Un modelo experimental en ratas de laboratorio sometidas a estrés térmico con hidratación diferida produjo daño renal mediado por fructokinasa (Roncal Jiménez et al. 2013, Johnson et al. 2014) con hallazgos histopatológicos muy similares a los reportados en las biopsias de los pacientes con NeM (Wijkström et al. 2013, López-Marín et al. 2014).

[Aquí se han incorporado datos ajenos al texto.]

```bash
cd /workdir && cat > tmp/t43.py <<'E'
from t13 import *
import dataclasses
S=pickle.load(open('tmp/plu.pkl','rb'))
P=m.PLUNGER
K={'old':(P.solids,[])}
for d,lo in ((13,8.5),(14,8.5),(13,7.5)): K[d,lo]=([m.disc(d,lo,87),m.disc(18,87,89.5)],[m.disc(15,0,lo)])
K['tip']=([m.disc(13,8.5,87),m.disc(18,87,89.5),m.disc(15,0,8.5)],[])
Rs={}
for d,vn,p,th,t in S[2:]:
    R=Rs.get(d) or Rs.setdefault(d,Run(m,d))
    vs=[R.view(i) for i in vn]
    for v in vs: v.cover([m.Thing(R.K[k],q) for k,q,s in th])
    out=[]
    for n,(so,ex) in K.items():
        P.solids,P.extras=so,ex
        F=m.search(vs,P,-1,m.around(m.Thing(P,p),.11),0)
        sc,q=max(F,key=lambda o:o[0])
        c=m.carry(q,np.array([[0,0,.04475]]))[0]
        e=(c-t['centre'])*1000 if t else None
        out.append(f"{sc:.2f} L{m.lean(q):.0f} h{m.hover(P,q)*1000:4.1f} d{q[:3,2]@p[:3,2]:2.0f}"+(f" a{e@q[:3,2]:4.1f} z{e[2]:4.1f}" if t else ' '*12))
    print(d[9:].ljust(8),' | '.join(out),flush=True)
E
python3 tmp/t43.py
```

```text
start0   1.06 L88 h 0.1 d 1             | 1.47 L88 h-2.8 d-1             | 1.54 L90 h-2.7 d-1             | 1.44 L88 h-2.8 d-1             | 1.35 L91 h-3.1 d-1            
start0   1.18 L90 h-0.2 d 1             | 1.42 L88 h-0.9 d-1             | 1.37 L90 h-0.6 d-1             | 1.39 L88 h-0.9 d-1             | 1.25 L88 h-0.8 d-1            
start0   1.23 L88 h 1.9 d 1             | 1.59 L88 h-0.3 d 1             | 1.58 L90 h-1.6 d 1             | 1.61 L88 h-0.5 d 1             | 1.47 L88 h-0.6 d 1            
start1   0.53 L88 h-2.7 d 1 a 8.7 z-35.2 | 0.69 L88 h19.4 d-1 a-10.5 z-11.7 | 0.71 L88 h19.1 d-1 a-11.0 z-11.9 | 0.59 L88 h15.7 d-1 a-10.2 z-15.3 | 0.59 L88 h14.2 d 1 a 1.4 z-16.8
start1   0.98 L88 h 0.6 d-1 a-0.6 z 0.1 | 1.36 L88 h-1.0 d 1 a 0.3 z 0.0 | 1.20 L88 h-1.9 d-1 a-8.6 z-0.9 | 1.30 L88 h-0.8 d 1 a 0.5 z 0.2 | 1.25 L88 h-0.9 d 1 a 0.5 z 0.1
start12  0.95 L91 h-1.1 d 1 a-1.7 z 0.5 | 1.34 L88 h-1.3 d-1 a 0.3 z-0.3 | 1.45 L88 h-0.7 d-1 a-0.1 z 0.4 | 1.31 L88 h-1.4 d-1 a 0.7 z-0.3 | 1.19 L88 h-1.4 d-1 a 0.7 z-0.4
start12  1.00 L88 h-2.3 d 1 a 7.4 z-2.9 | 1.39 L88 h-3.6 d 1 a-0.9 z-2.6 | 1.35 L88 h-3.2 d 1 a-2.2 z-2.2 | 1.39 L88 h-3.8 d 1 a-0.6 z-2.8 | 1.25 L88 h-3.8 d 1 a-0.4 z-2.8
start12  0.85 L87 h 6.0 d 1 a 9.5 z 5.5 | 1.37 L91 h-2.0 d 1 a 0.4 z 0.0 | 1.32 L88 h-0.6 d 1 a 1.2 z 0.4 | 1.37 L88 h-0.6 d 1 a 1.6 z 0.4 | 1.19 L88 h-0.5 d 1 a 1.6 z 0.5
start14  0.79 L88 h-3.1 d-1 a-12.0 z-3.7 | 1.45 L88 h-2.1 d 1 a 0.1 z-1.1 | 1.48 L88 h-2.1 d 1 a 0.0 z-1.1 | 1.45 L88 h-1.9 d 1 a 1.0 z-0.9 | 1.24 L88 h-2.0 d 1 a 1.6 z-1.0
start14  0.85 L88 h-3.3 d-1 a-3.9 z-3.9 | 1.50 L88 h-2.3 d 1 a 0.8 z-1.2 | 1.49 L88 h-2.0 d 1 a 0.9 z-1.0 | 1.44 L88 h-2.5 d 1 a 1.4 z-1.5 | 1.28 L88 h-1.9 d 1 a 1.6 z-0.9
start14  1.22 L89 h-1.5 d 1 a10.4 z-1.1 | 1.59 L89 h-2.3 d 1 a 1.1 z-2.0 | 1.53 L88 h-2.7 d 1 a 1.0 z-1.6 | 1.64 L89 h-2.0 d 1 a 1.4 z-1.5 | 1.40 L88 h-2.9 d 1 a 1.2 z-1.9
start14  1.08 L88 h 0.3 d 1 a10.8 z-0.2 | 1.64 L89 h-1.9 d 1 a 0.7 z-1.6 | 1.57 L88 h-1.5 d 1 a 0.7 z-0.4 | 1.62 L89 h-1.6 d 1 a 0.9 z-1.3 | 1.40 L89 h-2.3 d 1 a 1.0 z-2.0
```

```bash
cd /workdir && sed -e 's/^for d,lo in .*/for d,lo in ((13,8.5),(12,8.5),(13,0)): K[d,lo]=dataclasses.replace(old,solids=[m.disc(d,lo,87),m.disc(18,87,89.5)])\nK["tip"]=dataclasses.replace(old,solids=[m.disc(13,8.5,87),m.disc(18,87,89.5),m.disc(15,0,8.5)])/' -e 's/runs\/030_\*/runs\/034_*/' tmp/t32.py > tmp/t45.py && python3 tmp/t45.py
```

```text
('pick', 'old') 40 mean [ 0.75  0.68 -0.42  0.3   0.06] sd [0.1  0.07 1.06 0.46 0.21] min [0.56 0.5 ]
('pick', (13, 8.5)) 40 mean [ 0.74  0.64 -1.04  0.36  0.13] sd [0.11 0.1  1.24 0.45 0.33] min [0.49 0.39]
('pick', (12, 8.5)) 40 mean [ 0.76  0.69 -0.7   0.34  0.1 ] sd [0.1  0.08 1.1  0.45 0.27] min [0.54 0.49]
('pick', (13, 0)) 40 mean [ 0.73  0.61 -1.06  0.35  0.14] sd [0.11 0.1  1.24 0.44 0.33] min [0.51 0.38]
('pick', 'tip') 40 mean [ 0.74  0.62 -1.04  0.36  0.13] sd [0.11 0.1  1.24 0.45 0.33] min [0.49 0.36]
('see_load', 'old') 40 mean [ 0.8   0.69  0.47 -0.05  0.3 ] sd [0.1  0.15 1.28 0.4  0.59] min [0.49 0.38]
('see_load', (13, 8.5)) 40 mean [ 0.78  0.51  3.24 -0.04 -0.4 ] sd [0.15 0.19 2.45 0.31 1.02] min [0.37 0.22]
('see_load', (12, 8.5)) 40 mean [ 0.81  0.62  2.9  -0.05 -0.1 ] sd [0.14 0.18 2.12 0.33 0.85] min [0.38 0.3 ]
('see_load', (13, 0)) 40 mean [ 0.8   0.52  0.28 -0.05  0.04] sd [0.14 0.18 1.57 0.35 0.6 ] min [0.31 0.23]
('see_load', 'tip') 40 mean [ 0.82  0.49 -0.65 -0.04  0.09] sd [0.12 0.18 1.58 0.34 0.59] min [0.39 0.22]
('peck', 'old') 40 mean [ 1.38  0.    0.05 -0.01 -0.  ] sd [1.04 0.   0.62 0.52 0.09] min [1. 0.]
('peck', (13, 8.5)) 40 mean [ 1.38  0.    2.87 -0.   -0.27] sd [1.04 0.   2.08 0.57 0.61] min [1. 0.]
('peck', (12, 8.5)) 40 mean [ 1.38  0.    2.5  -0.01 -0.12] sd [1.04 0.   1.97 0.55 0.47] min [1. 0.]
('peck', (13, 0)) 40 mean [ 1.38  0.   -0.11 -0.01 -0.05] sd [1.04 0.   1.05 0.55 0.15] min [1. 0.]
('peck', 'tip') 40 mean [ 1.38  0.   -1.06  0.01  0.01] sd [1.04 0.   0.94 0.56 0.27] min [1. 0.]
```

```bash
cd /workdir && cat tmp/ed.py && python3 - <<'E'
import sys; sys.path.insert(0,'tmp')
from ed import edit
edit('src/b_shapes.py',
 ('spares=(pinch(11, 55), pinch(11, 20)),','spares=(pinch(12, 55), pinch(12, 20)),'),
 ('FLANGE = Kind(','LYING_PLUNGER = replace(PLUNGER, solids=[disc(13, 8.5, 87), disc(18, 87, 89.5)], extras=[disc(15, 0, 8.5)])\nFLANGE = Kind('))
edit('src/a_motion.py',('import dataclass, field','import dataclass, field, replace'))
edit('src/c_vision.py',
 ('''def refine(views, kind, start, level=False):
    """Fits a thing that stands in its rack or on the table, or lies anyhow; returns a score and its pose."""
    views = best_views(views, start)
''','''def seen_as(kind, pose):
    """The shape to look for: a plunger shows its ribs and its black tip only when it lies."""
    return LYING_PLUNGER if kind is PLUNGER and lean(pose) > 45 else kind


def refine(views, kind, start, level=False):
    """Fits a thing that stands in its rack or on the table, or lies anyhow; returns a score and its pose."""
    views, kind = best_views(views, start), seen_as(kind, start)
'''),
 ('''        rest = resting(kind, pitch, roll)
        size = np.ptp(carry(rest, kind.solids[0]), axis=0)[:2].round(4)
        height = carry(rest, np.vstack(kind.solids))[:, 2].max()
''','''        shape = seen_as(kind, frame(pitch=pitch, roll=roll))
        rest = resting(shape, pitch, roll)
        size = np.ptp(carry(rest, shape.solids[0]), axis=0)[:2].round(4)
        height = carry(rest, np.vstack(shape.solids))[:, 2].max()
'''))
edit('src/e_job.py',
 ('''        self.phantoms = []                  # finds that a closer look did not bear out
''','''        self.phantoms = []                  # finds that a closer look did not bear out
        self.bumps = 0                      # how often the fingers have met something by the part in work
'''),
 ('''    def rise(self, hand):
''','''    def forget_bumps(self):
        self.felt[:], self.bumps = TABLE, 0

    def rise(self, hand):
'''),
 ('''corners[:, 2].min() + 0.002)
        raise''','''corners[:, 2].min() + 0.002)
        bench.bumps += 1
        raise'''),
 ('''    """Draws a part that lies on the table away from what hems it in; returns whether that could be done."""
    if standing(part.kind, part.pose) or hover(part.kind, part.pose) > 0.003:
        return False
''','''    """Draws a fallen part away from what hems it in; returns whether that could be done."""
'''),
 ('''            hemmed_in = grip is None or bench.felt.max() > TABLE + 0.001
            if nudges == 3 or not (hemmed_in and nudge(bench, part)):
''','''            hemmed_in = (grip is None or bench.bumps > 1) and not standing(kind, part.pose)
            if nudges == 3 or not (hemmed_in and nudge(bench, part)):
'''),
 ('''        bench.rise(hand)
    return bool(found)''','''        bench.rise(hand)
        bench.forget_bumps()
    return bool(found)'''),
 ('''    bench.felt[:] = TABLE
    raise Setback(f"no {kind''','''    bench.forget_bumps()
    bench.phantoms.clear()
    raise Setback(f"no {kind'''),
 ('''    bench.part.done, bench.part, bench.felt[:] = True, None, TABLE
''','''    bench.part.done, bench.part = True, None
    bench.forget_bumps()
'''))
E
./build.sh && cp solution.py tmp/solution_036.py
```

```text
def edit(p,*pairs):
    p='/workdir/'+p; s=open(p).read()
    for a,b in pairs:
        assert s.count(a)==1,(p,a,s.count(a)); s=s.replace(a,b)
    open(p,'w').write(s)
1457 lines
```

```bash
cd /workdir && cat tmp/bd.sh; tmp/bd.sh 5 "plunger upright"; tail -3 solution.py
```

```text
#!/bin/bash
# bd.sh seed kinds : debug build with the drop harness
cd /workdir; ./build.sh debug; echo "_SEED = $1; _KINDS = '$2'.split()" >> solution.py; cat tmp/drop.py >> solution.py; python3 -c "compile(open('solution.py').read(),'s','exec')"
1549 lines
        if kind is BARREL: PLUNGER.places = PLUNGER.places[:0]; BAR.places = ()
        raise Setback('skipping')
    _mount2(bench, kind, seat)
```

Un estudio (García-Trabanino et al. 2015) describió altos niveles de estrés térmico, presencia de deshidratación a pesar de una alta ingesta de líquidos y niveles anormalmente elevados de ácido úrico en trabajadores en riesgo de NeM en El Salvador, así como la presencia de cristales de urato en orina que podrían explicar la disuria frecuentemente reportada por los enfermos (Ramírez-Rubio et al. 2013). El estudio plantea que “la disminución del flujo sanguíneo renal, la alta demanda de reabsorción tubular y los niveles elevados de ácido úrico pueden ser parte de la explicación fisiopatológica de la enfermedad, coincidiendo con los hallazgos histopatológicos de isquemia, atrofia tubular y fibrosis intersticial reportados en las biopsias de pacientes”.

4.- OTRAS HIPÓTESIS
Se han planteado muchas otras hipótesis para explicar la causa del daño renal en estos pacientes, entre las cuales se incluyen: consumo de alcohol de baja calidad adulterado o contaminado con metales pesados, leptospirosis debido a que las ratas son abundantes en los campos de caña de azúcar, ingesta de algas o toxinas marinas, pues la enfermedad es mucho más prevalente en las zonas costeras; arsénico que es un metaloide muy frecuente en suelos volcánicos como los de la región, factores genéticos y hereditarios, la automedicación frecuente con analgésicos (Ramírez-Rubio et al. 2013, Wesseling et al. 2014), etc. De todas ellas ninguna ha podido explicar ni el cuadro clínico ni el perfil epidemiológico ni los hallazgos histopatológicos de la enfermedad.

CONCLUSIONES
Las causas de la NeM siguen siendo un misterio y ninguna de las hipótesis puede ser descartada, sin embargo y teniendo en consideración el grado de evidencia disponible, a la fecha se considera que la hipótesis del estrés térmico es la más plausible para explicar la epidemia de ERC que sufren los pobladores de las zonas costeras de Centroamérica y el sur de México.